Words and deeds and bringing God into the present




Text: Luke 6:17-26


If you read the Gospels in large sections at at time, rather than in a few verses here and there as we usually do in church, you might notice that Jesus follows a pattern of teaching and doing, with some rest and prayer along the way. He speaks, and then he acts, and then he speaks again. Some of the actions Jesus takes are fairly foreign to us, like exorcisms and rebuking demons and miraculous healings, and as a society of people who are more likely these days to tune in to talking heads on the tv shows at home and talk radio in the car, and as a group of fairly well educated people who like to toss around opinions and ideas, it’s pretty tempting to just pass over the things Jesus does to focus on the things he says. 


Which is great when he is saying that God loves us and is hard when he says woe to you who are rich and well fed and happy.


So let me just say right off the bat that Jesus’s words at the beginning of today’s readings need to be heard in the context of what Jesus has been doing before his teaching and is going to do after he has finished it. 


What he has been doing since we last saw him calling Peter and James and John to leave their fishing boats and follow him is - a lot! First, he sees a leper, who asks to be made clean, and Jesus heals him. Then some people bring a paralyzed man to him (busting through the roof to lower his bed into the house) and Jesus heals him while also mentioning that forgiveness and physical healing are both needed for restoration to wholeness. Then he calls a tax collector, a rank outsider, to join his group and goes to a dinner party at his house. Then he healed a man with a withered hand, on the Sabbath in the synagogue. He’s been busy and what he’s been busy doing is reversing the fortunes of people on the margins, restoring them to health, and doing so in a very countercultural way - touching a leper, eating with tax collectors and Pharisees, healing on the Sabbath.


And after the teaching we hear today - the first part of the so-called Sermon on the Plain - he will go and heal a Roman centurion’s slave (Roman centurions of course being the enemy in Jesus’s town), and then raise a young man from the dead, restoring him to his impoverished mother.


And after that, messengers from John the Baptist will come and say to Jesus, who are you? Are you the messiah? You don’t seem like a messiah - you break the rules and lots of people are against you. And Jesus will say: Go and tell what you have seen, that the blind received their sight and the lame now walk and the lepers are cleansed and the dead have been raised. The outcast have been brought into the fold and this is the kingdom of God.


Jesus will speak - the kingdom of God is like this, he’ll say - and then he will act - bringing the kingdom of God into reality in the present. And then he will speak again and the hope is that the people who are listening, and that includes you and me, will connect the dots. We see him reversing the fortunes of the poor and the reviled and the hungry and the weeping and then we hear him say, this is the kingdom, these belong in the fold, too. And we understand that God’s work is going to be shown through the poor and outcast because those who are doing well are not going to need to be made better.


And for those of us who are already whole, who are already fed, who are already satisfied with many blessings - it is no skin off our noses if others are are made better and brought into the fold. Jesus will show us again and again that there is enough and more than enough. 

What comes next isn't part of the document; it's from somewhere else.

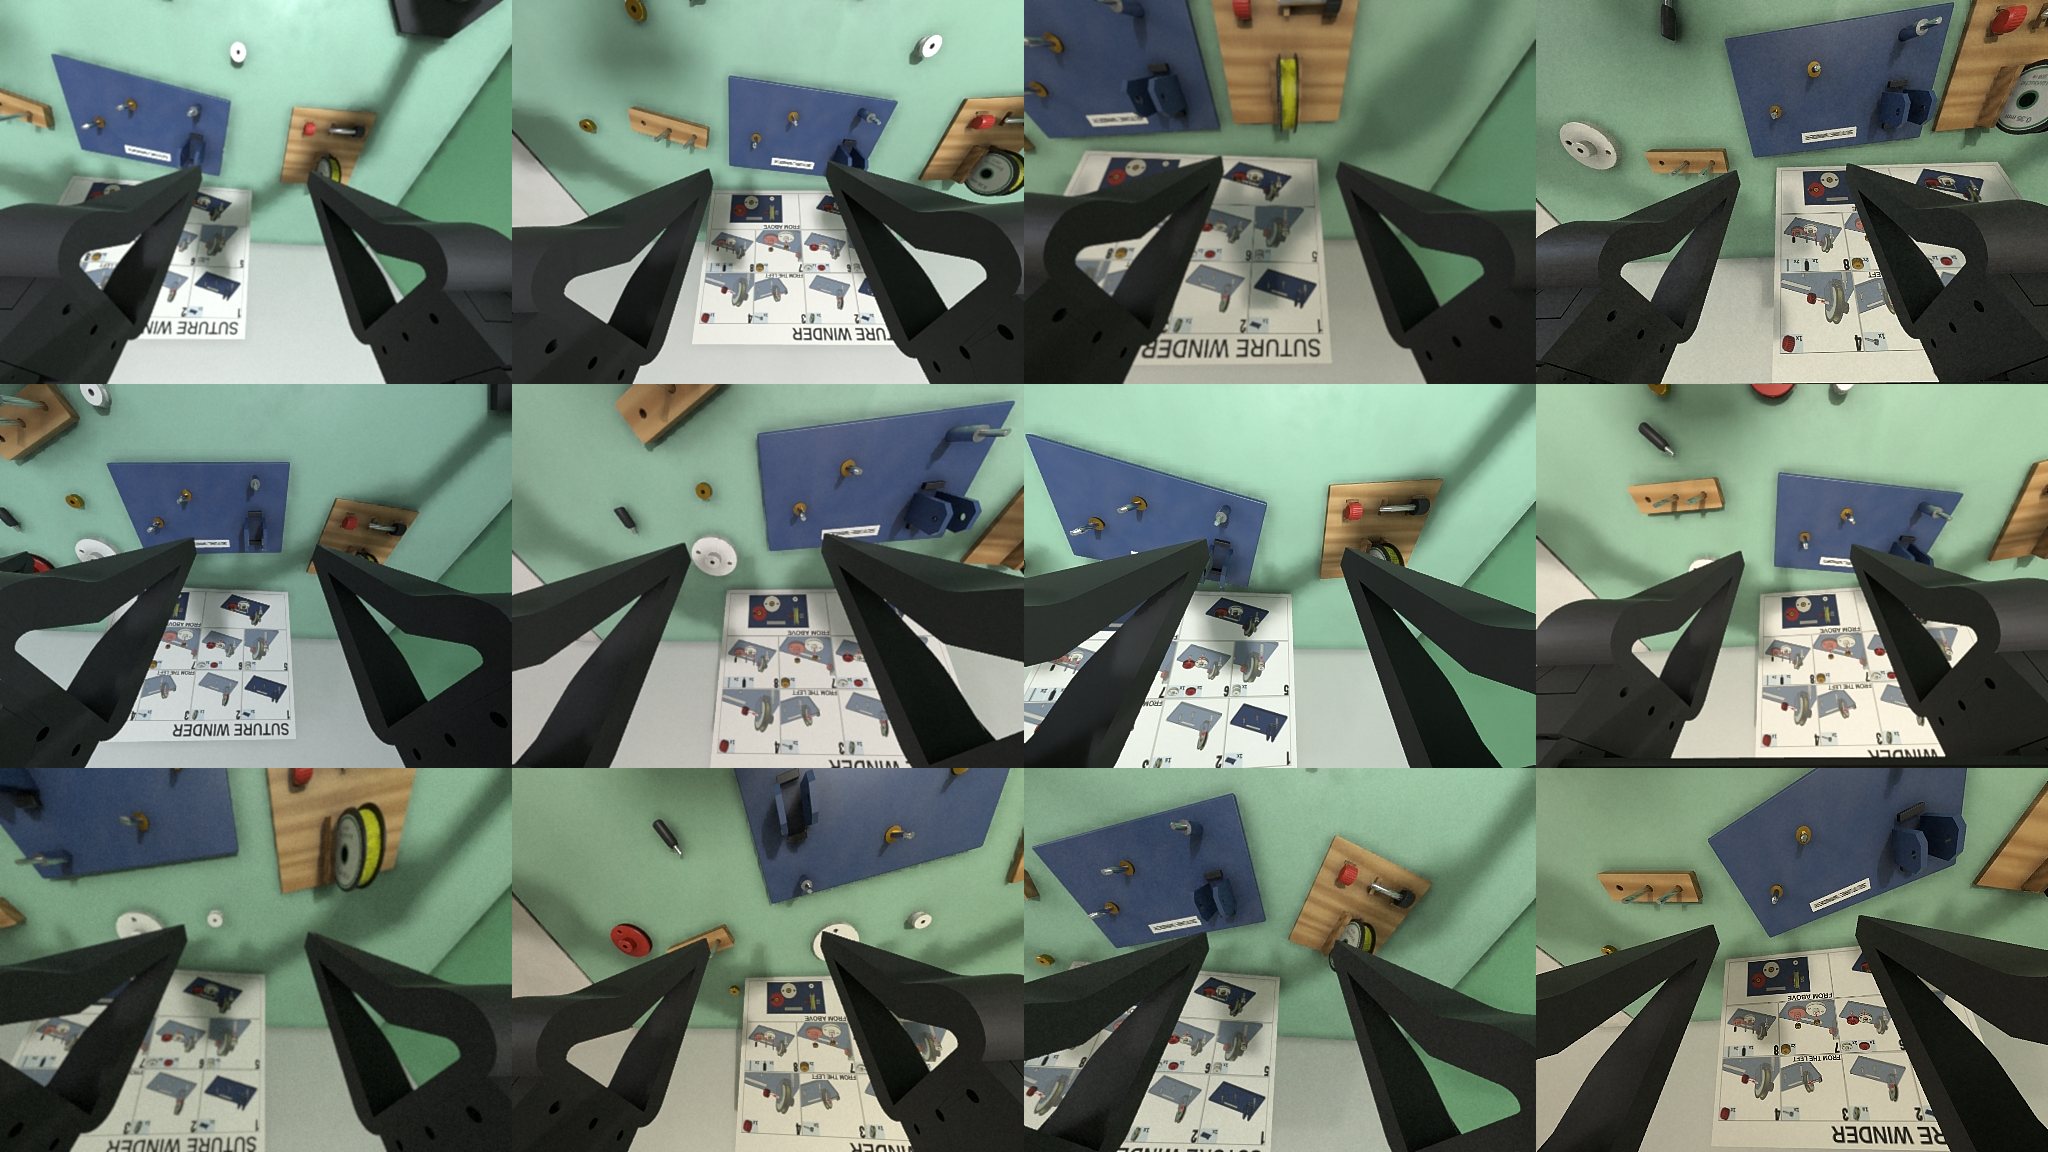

And Jesus will also show us again and again that the world will always be making it hard for those on the margins. The poor will always be with us he says, and that is not a commandment. It’s commentary. It’s background for where his work is to be and where he invites us to be also. The way the world works is that there are always forces that do not bring life to people and those forces are characterized by violence, misuse of power, and greed. Jesus showed that his work was to lift up those who were victims of those forces, victims of unjust structures, victims of poverty and disease. That’s where one will see God at work, when justice is brought to them.


And that was a big reversal for those who heard him then, and for some who hear him now, because it is much more palatable to us to hear that our good fortune is due to God’s favor to us, that the good things we have are a sign that we are the deserving recipients of God’s special treatment when maybe we have good fortune because we are not victims of violence or poverty or someone else’s greed.


So when Jesus says, woe to you who are rich because you have received your consolation, it’s not a curse, but it is commentary. Those with wealth are already rewarded by the world. Those who are full are already satisfied. Those who laugh now are already enjoying life. But we might want to watch out, because it might not always be that way. We may discover an emptiness when our material comforts begin to feel meaningless, when tragedy comes, or a recognition that maybe we wasted our lives on stuff that doesn’t matter, when we have it all and we still feel hollow.


Jesus’s work was to show how God could be brought into the present, not just by making declarations, especially declarations about the future, but through his actions as a friend of the reviled and outcast and a healer of the suffering.


So what will we do with our blessings as we ponder how to answer Jesus’s call to us to follow? How will we bring God into the present? How will we show to the world the kingdom of God now?